We are still reveling over our lovely Nutcracker weekend! The truth is, we have been going to see the Nutcracker at Lincoln Center for more years than we can count and New York City Ballet never disappoints with their nearly 60-year-old production, first performed on February 2, 1954. It is always glorious. All agreed that this year’s highlight was Megan Fairchild’s performance as Dewdrop — absolute sublimity. However, the afternoon was really made perfect by a very thrilling and generous post-performance backstage tour — thank you James! — a dream come true for a certain teenage ballerina in our tribe. 

     
The weekend culminated with our favorite three-year-old dancing the part of an angel in a toddler production of the Nutcracker on the Upper West Side.
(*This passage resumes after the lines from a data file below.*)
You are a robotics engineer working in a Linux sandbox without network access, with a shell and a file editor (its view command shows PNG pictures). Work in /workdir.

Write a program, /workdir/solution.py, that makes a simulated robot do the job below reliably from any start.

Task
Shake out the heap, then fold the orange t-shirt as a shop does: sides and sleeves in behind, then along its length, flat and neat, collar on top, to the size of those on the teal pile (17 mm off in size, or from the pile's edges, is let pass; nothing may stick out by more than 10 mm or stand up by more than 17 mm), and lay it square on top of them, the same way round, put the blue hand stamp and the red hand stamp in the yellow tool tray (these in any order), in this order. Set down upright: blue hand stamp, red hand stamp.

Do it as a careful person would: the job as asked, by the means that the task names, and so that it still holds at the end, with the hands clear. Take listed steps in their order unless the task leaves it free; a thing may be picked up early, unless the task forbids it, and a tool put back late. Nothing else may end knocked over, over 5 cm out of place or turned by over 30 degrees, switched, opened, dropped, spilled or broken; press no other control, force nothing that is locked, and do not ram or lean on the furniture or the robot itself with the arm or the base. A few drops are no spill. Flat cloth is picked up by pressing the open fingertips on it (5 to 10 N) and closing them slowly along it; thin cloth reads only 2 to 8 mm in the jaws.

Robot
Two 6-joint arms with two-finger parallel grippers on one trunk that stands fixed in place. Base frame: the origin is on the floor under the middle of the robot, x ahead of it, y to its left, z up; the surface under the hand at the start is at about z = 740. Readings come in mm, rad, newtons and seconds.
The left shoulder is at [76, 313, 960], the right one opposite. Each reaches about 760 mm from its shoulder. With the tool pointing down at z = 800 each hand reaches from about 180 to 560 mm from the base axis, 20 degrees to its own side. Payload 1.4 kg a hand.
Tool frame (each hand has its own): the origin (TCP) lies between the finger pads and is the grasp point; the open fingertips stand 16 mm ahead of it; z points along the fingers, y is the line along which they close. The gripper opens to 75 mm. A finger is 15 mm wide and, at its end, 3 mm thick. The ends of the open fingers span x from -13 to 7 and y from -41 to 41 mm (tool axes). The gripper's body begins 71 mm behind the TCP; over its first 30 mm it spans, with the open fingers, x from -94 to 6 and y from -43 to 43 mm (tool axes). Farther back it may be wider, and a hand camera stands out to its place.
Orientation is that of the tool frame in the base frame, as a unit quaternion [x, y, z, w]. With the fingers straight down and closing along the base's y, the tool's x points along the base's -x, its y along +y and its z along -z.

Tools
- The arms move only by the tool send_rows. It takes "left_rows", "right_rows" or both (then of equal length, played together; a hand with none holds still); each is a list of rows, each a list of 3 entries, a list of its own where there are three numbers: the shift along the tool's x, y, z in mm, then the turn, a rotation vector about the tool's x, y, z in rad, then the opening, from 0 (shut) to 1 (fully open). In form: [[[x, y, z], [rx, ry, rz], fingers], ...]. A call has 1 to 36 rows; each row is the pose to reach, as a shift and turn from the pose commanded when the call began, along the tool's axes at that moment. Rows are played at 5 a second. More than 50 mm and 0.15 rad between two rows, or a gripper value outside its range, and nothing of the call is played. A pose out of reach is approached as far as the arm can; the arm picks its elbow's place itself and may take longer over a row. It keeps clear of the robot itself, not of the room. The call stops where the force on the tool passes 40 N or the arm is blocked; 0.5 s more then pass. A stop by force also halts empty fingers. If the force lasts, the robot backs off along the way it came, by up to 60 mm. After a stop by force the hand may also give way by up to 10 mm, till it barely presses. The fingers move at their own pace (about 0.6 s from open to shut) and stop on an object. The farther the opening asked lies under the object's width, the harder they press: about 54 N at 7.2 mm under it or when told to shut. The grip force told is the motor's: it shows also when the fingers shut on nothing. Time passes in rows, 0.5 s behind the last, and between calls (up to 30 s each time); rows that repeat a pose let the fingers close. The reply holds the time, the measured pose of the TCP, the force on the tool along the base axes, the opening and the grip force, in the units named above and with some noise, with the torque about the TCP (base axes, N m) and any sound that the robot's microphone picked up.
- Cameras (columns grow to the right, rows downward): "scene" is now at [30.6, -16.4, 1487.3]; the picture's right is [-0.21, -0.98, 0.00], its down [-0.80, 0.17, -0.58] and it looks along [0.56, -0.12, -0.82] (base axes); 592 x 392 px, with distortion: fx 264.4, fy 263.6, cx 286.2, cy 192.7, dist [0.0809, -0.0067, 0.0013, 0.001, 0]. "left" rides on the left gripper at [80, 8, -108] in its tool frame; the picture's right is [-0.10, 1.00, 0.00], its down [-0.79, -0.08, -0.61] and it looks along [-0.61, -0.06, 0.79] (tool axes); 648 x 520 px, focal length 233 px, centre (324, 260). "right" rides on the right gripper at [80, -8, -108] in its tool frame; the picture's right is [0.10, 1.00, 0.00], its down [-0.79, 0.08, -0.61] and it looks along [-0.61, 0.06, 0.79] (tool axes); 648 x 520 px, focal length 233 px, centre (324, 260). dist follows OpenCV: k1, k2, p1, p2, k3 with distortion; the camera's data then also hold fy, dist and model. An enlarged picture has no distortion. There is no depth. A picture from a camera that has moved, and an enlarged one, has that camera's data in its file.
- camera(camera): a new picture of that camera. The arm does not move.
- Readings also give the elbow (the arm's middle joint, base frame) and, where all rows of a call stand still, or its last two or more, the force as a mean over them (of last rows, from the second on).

Despite the magnificence of the ballet the day before, this was, without a doubt, the most divine and unforgettable moment of the weekend. So sweet.

CITY.BALLET.

The new series city.ballet. premiered yesterday on AOL On Originals. I must admit I watched all 12 episodes straight through, each less than 10 minutes long. For the New York City Ballet enthusiast or any fan of dance for that matter, this is certainly a series worth watching. Produced and narrated by Sarah Jessica Parker, it offers a fascinating behind the scenes look at NYCB with each episode focusing on a different aspect of the company or the life of a ballet dancer. The series feels rather intimate in fact, with quite a lot revealed. 

city.ballet. is just one of a number of series from AOL On Originals. Another we like very much is Inspiration Point with Jonathan Adler, who, based on this series, is as fun and fantastic as we always imagined, perhaps even more!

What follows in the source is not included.